Para 4 personas

Tiempo de preparación: 1 hora
La Coca de cebolla es típica de mi tierra, Tarragona. ¿Has oído hablar de ella? Es un bocado espectacular y muy sencilla se preparar. Queda una preparación muy ligera y crujiente que encantará a todos. Su aspecto puede parecer el de una pizza, pero no tiene mucho que ver. En casa nos encanta y estoy segura que una vez que la preparares, repetirás muchas veces.
1.- Prepara la masa. Coloca en un bol la harina, la levadura, la sal, el aceite y el agua. Mezcla con una espátula y cuando ya no puedas seguir trabajando la masa con la espátula, utiliza las manos y sigue amasando, 4 o 5 minutos, hasta integrar todos los ingredientes. Deja que repose durante 30 minutos en el bol tapado.

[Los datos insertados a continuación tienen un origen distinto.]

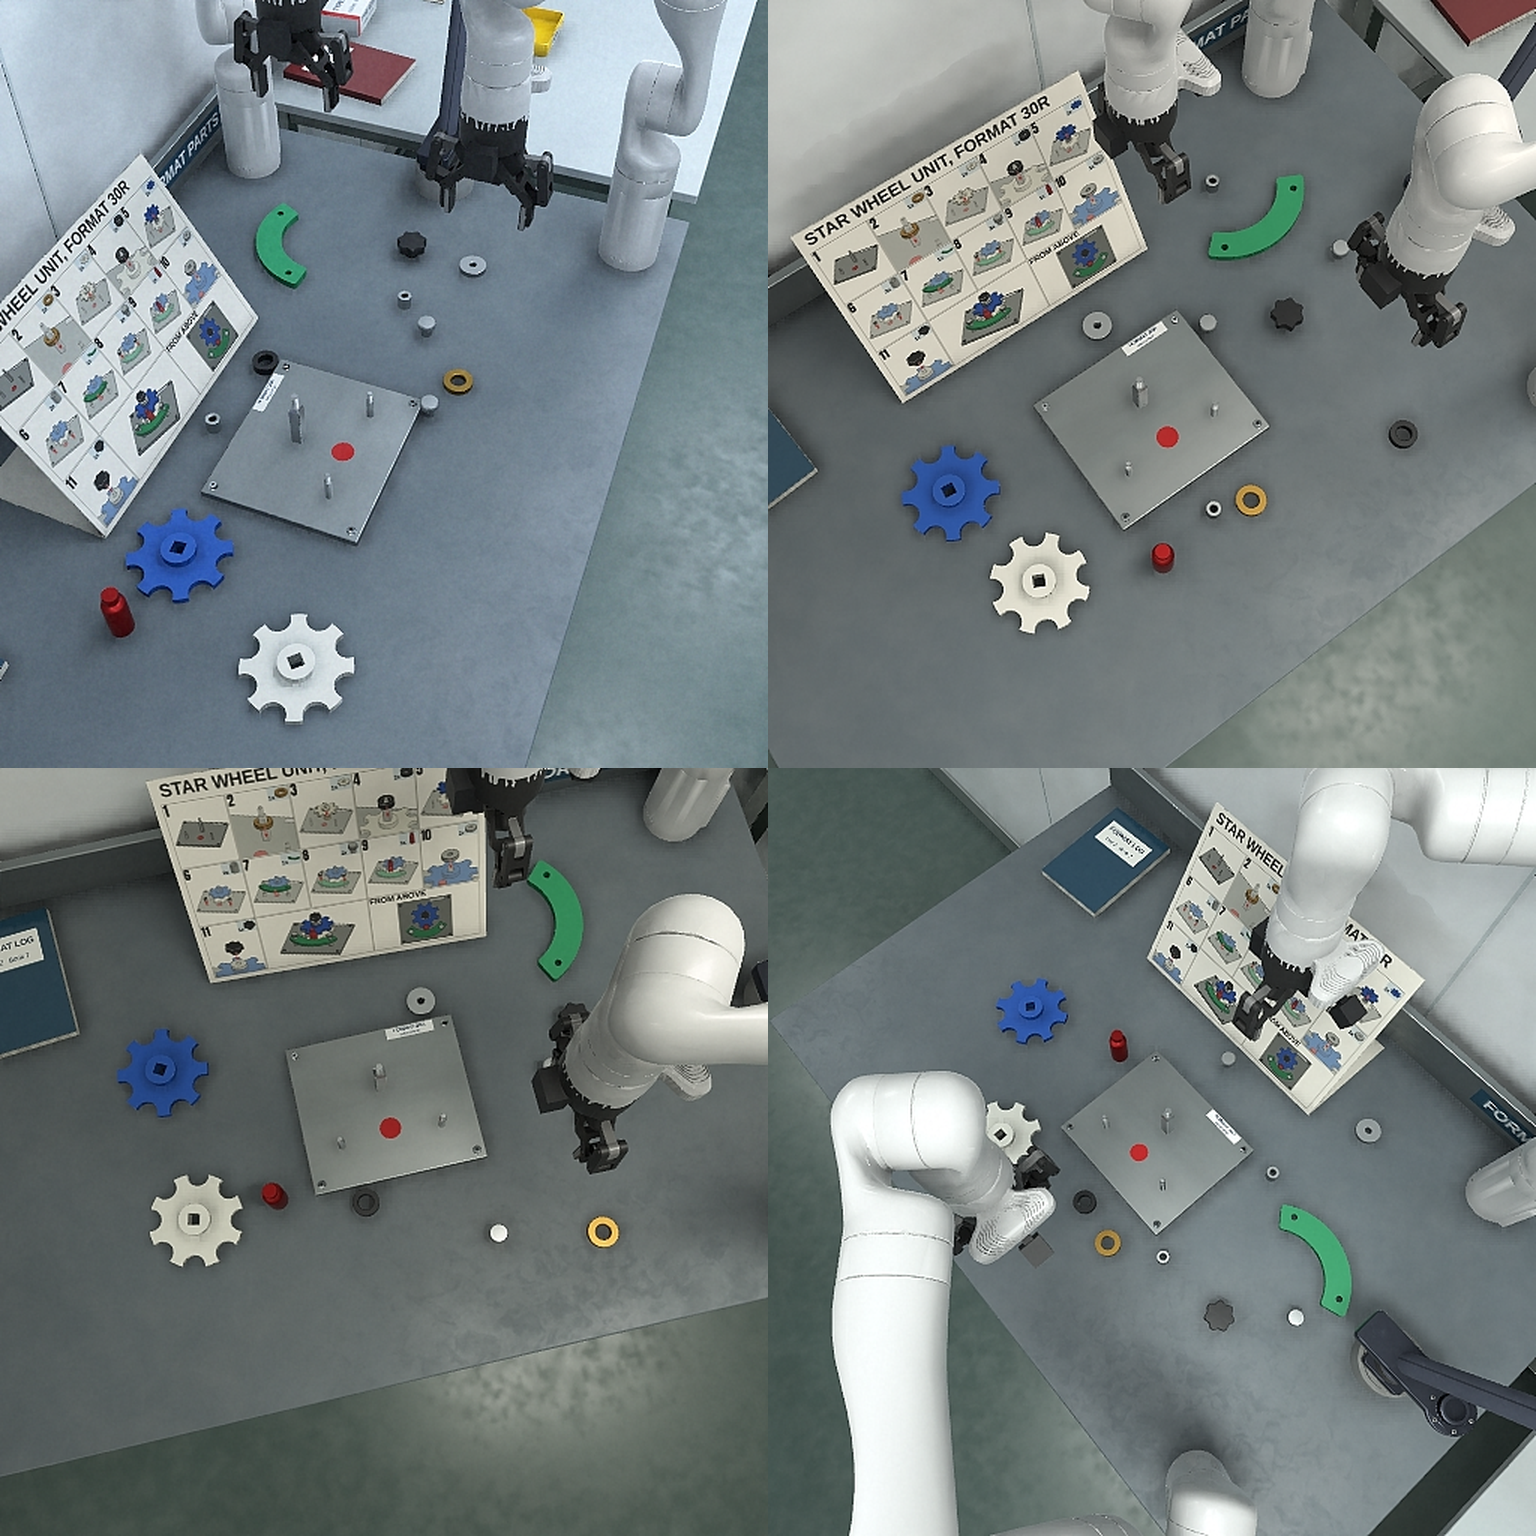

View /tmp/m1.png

2.- Cocina la cebolla y los pimientos. Corta la cebolla en juliana y cocínala poco a poco en una sartén con un chorro de aceite de oliva hasta que empiece a tomar color aproximadamente en 20 minutos. Asa el pimiento en el horno con calor arriba y abajo a 250 grados durante 20 minutos.
3.- Estira la masa. Coloca la masa en la mesa enharinada, quítale el aire con las manos y estírala con el rodillo dándole la forma rectangular. Lleva la masa a una bandeja sobre papel de horno. Coloca encima la cebolla bien repartida y las tiras de pimiento. Riega con un buen chorro de aceite de oliva.
4.- Hornea en la parte central del horno a 230 grados durante 20 minutos o hasta que veas que la masa está dorada.
Ya sabes que todos los hornos no calientan igual, sácala cuando veas que la masa está dorada.
Esta coca se come fría, así que déjala que enfríe antes de comerla.